Особняк на Почтамтской - страница 24

стр.

— Иван Артемович? — невольно вырвалось у Михаила Павловича.

— Купец, Валежина Артема сын, — пояснил хозяин. — Степка набрешет, что было и чего не было. Купец в наши края по другой статье наведывается.

— Так видели Степку, от Валежиных со двора выходил, — оспорила хозяйка.

— Кто в торговом деле состоит, тот через парадное ходит — не со двора, — не согласился хозяин.

Хозяева продолжали еще судачить между собой, но Михаил Павлович уже не вникал в разговор. Внезапная испарина выступила у него на висках. Нет, неспроста покойный Степка назвался Иваном Артемовым.

Рассеянно глянув в раскрасневшееся лицо Глафиры, Михаил Павлович торопливо распрощался с хозяевами: не терпелось ему скорее увидеть убитого Степку, удостовериться, что он и есть вчерашний бедолага, которого Михаил Павлович думал завербовать в доносчики.

Когда поравнялись с домом Спиридоновой, на крыльце неожиданно появилась Василиса. Выскочила из избы в чем была, на дневном свету еще больше похожая на ведьму.

— Голубчик! Мишенька! — скрипуче кричала она, расплывшись безобразной косоротой улыбкой.

Кудлатая дворовая собачонка в присутствии хозяйки преобразилась: яростно кидалась на проходивших мимо ворот полицейских.

— Уси! Уси их, Мышка, — ненормальным смехом заливалась Василиса.

Внезапно она поскользнулась и съехала вниз по ступенькам.

В ту же секунду мимо полицейских, обгоняя их, во двор вбежала Глафира.

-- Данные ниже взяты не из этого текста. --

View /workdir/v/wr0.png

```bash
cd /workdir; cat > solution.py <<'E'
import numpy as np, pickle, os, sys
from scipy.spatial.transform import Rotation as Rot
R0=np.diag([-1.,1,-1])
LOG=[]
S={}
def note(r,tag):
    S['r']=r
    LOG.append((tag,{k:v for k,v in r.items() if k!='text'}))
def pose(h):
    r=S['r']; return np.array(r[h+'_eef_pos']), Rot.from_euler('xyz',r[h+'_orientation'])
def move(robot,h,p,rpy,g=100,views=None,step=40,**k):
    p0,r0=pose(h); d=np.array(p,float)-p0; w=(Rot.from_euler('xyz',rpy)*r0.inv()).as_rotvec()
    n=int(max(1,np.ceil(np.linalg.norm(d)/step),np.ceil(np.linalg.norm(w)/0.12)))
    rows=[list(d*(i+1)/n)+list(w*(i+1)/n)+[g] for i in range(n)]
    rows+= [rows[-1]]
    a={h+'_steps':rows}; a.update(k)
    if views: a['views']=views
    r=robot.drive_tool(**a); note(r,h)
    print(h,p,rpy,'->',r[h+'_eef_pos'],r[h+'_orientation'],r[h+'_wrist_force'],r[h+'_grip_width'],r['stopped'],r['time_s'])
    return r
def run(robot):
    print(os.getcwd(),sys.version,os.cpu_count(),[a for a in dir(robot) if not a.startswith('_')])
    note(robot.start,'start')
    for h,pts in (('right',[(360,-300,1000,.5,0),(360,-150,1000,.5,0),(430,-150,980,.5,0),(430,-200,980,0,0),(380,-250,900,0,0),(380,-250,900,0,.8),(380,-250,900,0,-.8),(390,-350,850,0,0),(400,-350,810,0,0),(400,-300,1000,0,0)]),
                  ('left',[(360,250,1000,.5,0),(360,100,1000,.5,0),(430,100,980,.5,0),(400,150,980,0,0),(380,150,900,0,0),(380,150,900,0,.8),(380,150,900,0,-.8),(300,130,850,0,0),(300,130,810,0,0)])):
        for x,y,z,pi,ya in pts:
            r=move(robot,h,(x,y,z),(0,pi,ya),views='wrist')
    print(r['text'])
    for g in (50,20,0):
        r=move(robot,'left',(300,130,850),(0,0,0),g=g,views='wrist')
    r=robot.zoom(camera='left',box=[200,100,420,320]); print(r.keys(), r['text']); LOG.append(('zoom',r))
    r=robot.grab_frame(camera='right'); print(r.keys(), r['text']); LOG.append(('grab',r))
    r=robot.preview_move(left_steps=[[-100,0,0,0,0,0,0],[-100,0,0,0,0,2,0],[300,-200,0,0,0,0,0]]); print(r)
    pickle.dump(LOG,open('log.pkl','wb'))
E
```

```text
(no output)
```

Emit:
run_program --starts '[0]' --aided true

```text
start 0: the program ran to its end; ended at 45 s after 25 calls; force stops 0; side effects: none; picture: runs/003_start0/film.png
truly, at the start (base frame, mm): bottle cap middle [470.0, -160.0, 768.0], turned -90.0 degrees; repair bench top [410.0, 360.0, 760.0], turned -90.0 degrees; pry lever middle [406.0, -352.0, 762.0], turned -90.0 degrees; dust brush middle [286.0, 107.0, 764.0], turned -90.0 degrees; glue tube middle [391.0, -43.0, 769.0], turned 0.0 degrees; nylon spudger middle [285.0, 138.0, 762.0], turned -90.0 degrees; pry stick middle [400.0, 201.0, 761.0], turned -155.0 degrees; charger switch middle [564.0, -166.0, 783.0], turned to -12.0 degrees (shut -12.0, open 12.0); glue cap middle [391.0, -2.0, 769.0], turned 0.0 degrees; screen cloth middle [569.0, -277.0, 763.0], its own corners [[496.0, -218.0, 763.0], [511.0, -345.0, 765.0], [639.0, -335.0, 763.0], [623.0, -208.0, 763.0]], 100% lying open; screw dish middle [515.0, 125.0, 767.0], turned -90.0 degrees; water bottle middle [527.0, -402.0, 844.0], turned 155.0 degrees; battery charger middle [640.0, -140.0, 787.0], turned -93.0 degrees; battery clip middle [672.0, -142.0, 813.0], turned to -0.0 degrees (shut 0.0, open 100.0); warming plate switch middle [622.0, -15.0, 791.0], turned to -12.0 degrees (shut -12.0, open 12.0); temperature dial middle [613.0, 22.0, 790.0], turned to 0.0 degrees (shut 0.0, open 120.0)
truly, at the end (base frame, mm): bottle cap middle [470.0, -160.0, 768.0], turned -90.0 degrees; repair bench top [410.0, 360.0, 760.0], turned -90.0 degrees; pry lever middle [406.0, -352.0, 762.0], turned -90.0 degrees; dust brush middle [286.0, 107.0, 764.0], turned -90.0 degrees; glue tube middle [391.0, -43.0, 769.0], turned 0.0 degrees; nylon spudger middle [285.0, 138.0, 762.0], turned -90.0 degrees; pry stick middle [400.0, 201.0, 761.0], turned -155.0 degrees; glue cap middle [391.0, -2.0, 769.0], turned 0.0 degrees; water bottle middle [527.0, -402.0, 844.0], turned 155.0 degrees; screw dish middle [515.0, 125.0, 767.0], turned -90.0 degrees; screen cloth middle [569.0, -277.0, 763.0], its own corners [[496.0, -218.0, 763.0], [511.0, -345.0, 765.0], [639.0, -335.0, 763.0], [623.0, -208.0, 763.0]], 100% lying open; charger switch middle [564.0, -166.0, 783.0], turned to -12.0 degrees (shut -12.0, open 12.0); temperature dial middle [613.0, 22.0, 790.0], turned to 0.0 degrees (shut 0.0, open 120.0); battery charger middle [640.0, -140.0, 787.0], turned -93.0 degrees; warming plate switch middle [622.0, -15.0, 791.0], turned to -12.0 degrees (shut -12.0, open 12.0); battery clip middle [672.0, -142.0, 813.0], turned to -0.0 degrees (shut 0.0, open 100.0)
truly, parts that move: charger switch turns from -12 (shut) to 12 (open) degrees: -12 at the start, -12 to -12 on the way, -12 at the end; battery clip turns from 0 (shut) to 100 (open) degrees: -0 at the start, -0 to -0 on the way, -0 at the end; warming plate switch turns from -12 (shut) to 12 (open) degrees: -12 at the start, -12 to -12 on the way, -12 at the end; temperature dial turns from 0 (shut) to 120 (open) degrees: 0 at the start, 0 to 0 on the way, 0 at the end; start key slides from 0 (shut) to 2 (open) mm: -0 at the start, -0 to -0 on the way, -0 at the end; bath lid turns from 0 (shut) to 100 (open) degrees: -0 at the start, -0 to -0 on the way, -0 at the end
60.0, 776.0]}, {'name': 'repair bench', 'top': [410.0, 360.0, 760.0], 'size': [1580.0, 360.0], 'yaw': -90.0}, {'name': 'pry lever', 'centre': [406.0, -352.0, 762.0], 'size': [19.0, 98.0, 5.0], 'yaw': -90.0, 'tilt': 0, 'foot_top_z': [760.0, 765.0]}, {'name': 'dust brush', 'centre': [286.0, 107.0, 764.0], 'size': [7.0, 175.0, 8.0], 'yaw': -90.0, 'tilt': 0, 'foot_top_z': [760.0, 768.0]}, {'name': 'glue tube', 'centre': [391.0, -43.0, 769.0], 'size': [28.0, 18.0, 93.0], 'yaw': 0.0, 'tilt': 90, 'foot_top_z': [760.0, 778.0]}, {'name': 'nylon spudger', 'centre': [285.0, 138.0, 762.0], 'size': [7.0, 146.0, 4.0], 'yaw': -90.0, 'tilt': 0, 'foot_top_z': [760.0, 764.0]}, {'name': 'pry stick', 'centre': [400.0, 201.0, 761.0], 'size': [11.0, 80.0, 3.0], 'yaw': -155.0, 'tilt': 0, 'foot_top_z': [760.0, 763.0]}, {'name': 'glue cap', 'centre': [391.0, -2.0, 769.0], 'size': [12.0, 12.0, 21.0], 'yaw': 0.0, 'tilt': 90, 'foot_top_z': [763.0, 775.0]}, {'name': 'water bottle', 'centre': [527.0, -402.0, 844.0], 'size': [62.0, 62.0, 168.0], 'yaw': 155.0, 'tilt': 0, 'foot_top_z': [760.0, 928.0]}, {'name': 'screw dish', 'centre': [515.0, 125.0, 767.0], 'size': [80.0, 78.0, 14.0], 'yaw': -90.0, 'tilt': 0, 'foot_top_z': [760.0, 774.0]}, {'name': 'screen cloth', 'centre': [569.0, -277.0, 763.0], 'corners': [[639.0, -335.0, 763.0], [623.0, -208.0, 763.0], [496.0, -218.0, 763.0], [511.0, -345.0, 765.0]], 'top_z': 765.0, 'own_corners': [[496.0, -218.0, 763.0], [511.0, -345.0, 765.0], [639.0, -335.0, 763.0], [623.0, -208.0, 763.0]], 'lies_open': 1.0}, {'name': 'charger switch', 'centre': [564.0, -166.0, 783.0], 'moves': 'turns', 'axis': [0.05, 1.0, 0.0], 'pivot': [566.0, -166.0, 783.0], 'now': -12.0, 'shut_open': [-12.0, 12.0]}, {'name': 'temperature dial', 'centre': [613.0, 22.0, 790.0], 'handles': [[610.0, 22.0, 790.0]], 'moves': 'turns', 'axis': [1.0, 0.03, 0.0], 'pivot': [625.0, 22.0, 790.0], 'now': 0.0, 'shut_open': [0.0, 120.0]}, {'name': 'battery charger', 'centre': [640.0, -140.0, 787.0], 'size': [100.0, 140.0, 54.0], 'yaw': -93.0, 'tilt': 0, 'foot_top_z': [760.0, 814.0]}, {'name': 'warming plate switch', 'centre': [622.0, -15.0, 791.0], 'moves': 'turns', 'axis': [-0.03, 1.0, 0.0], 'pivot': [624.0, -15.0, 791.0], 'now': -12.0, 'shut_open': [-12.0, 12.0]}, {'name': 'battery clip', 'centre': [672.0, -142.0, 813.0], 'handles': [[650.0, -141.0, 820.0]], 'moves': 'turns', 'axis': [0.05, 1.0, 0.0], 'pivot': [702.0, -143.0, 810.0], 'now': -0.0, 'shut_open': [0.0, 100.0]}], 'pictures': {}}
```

Собачонка, взвизгивая радостно, прыгала на нее, но девке было не до собаки, пинком отшвырнула ее от себя.

— Не срамись, мама! — сердито набросилась на Василису, которая тщетно пыталась подняться на ноги.

— Доченька моя, радость моя, — лепетала та.

И только тут Михаил Павлович сообразил, что Василиса пьяна — вдрызг пьяна. Должно быть, давеча Глафира бегала за водкой или самогоном для нее.

Прежде чем сесть в седло, Михаил Павлович потуже подтянул подпругу и немного укоротил стремена: им теперь предстояло ехать под гору. Лошади, предвидя скорое возвращение в конюшню, шагали резво.

То ли они нагрелись в избе, то ли на дворе потеплело: все же февраль не январь, солнце не только светит, но и пригревает. К вечеру мороз обратно возьмет свое, но сейчас, после полудня, чуток отпустил. Знобкий низовой ветер утих. Над Ангарой разливалось белесое сияние. Солнце уже начало клониться к закату, но сумерки наступят еще не скоро.

Мысли Михаила Павловича недолго держались на участи злосчастного Степки. В воображении живо рисовалось лицо Глафиры, то сливаясь, то разнясь с лицом Василисы, каким оно помнилось с давней поры. Нет в мире ничего более несправедливого, чем красота, которая вводит в обман. Страшно не то, что из-за нее юные души вовлекаются в разврат, куда как пагубней другое — человек теряет веру в разумность и справедливость божественного устройства. Является сомнение, которое подтачивает веру. И что это такое особенное сквозит в изгибе стана у легконогой Глафиры, что пробирает вожделением не только его, а вон и Сухарев облизывается?

Глава третья

Весь день Елена Павловна изыскивала себе занятия, лишь бы отвлечься, забыть про то, что мучило. Вечером после обеда надумала пойти к модистке: пора, дескать, позаботиться о наряде к предстоящему балу. Иван Артемович предложил заложить в кошевку любимую ею мухортую кобылу.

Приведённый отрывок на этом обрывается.